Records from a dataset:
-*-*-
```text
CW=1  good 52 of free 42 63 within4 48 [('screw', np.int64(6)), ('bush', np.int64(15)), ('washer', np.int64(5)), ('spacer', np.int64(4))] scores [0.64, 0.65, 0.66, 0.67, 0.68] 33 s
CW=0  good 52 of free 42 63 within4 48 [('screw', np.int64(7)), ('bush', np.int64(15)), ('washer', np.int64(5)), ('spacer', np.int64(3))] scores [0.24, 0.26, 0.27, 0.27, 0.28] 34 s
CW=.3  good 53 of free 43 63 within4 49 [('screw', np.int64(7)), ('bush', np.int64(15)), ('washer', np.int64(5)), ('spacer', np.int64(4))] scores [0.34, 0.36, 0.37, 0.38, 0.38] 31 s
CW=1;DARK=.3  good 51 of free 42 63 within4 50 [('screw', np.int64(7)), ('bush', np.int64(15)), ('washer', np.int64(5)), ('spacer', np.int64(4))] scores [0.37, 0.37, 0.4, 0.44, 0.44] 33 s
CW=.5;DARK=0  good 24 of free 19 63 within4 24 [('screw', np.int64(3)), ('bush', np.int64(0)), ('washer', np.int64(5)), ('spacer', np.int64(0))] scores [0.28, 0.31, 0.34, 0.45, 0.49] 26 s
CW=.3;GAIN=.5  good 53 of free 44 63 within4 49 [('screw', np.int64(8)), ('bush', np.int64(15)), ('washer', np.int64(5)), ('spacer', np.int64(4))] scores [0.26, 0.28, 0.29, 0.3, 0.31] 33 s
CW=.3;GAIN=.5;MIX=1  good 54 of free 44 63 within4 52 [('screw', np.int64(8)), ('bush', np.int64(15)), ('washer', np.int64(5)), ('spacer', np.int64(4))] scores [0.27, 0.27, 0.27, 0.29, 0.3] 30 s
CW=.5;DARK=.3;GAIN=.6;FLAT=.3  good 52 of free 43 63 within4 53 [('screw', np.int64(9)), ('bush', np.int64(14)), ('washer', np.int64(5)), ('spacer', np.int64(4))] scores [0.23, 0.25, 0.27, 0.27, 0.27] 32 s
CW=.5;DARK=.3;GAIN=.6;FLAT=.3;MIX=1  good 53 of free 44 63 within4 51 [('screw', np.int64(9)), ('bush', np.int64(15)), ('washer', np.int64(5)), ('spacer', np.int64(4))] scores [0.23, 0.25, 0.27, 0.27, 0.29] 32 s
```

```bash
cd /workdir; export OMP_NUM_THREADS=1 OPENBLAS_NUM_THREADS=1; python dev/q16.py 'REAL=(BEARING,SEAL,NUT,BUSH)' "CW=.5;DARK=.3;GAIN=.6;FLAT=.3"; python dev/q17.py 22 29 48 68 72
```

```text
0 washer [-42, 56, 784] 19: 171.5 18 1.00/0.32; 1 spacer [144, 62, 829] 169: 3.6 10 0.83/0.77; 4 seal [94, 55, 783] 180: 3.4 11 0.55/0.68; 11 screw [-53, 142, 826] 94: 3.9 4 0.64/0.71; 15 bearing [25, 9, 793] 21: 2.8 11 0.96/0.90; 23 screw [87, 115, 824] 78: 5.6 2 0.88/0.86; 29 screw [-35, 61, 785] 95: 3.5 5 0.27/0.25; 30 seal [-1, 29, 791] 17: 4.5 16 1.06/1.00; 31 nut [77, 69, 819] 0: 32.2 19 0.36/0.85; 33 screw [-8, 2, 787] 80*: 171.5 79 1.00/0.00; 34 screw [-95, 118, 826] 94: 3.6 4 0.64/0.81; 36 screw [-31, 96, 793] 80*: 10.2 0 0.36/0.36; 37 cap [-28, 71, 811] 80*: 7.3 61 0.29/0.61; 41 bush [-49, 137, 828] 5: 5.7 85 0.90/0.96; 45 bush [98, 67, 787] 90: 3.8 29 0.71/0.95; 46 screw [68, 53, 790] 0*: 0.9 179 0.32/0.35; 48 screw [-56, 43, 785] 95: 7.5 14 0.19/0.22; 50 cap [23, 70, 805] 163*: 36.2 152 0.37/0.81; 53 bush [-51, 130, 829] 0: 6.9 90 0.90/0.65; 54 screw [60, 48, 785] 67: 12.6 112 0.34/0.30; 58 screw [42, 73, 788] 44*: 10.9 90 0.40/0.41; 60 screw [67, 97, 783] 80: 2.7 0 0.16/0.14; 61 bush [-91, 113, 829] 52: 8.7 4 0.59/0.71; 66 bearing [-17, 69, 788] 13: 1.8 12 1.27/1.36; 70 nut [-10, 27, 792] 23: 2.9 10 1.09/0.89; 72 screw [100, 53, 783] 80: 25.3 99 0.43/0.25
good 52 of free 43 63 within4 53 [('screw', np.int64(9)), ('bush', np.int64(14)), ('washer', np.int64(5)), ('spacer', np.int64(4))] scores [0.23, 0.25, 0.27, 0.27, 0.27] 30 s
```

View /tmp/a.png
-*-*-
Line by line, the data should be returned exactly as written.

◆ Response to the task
```text
CW=1  good 52 of free 42 63 within4 48 [('screw', np.int64(6)), ('bush', np.int64(15)), ('washer', np.int64(5)), ('spacer', np.int64(4))] scores [0.64, 0.65, 0.66, 0.67, 0.68] 33 s
CW=0  good 52 of free 42 63 within4 48 [('screw', np.int64(7)), ('bush', np.int64(15)), ('washer', np.int64(5)), ('spacer', np.int64(3))] scores [0.24, 0.26, 0.27, 0.27, 0.28] 34 s
CW=.3  good 53 of free 43 63 within4 49 [('screw', np.int64(7)), ('bush', np.int64(15)), ('washer', np.int64(5)), ('spacer', np.int64(4))] scores [0.34, 0.36, 0.37, 0.38, 0.38] 31 s
CW=1;DARK=.3  good 51 of free 42 63 within4 50 [('screw', np.int64(7)), ('bush', np.int64(15)), ('washer', np.int64(5)), ('spacer', np.int64(4))] scores [0.37, 0.37, 0.4, 0.44, 0.44] 33 s
CW=.5;DARK=0  good 24 of free 19 63 within4 24 [('screw', np.int64(3)), ('bush', np.int64(0)), ('washer', np.int64(5)), ('spacer', np.int64(0))] scores [0.28, 0.31, 0.34, 0.45, 0.49] 26 s
CW=.3;GAIN=.5  good 53 of free 44 63 within4 49 [('screw', np.int64(8)), ('bush', np.int64(15)), ('washer', np.int64(5)), ('spacer', np.int64(4))] scores [0.26, 0.28, 0.29, 0.3, 0.31] 33 s
CW=.3;GAIN=.5;MIX=1  good 54 of free 44 63 within4 52 [('screw', np.int64(8)), ('bush', np.int64(15)), ('washer', np.int64(5)), ('spacer', np.int64(4))] scores [0.27, 0.27, 0.27, 0.29, 0.3] 30 s
CW=.5;DARK=.3;GAIN=.6;FLAT=.3  good 52 of free 43 63 within4 53 [('screw', np.int64(9)), ('bush', np.int64(14)), ('washer', np.int64(5)), ('spacer', np.int64(4))] scores [0.23, 0.25, 0.27, 0.27, 0.27] 32 s
CW=.5;DARK=.3;GAIN=.6;FLAT=.3;MIX=1  good 53 of free 44 63 within4 51 [('screw', np.int64(9)), ('bush', np.int64(15)), ('washer', np.int64(5)), ('spacer', np.int64(4))] scores [0.23, 0.25, 0.27, 0.27, 0.29] 32 s
```

```bash
cd /workdir; export OMP_NUM_THREADS=1 OPENBLAS_NUM_THREADS=1; python dev/q16.py 'REAL=(BEARING,SEAL,NUT,BUSH)' "CW=.5;DARK=.3;GAIN=.6;FLAT=.3"; python dev/q17.py 22 29 48 68 72
```

```text
0 washer [-42, 56, 784] 19: 171.5 18 1.00/0.32; 1 spacer [144, 62, 829] 169: 3.6 10 0.83/0.77; 4 seal [94, 55, 783] 180: 3.4 11 0.55/0.68; 11 screw [-53, 142, 826] 94: 3.9 4 0.64/0.71; 15 bearing [25, 9, 793] 21: 2.8 11 0.96/0.90; 23 screw [87, 115, 824] 78: 5.6 2 0.88/0.86; 29 screw [-35, 61, 785] 95: 3.5 5 0.27/0.25; 30 seal [-1, 29, 791] 17: 4.5 16 1.06/1.00; 31 nut [77, 69, 819] 0: 32.2 19 0.36/0.85; 33 screw [-8, 2, 787] 80*: 171.5 79 1.00/0.00; 34 screw [-95, 118, 826] 94: 3.6 4 0.64/0.81; 36 screw [-31, 96, 793] 80*: 10.2 0 0.36/0.36; 37 cap [-28, 71, 811] 80*: 7.3 61 0.29/0.61; 41 bush [-49, 137, 828] 5: 5.7 85 0.90/0.96; 45 bush [98, 67, 787] 90: 3.8 29 0.71/0.95; 46 screw [68, 53, 790] 0*: 0.9 179 0.32/0.35; 48 screw [-56, 43, 785] 95: 7.5 14 0.19/0.22; 50 cap [23, 70, 805] 163*: 36.2 152 0.37/0.81; 53 bush [-51, 130, 829] 0: 6.9 90 0.90/0.65; 54 screw [60, 48, 785] 67: 12.6 112 0.34/0.30; 58 screw [42, 73, 788] 44*: 10.9 90 0.40/0.41; 60 screw [67, 97, 783] 80: 2.7 0 0.16/0.14; 61 bush [-91, 113, 829] 52: 8.7 4 0.59/0.71; 66 bearing [-17, 69, 788] 13: 1.8 12 1.27/1.36; 70 nut [-10, 27, 792] 23: 2.9 10 1.09/0.89; 72 screw [100, 53, 783] 80: 25.3 99 0.43/0.25
good 52 of free 43 63 within4 53 [('screw', np.int64(9)), ('bush', np.int64(14)), ('washer', np.int64(5)), ('spacer', np.int64(4))] scores [0.23, 0.25, 0.27, 0.27, 0.27] 30 s
```

View /tmp/a.png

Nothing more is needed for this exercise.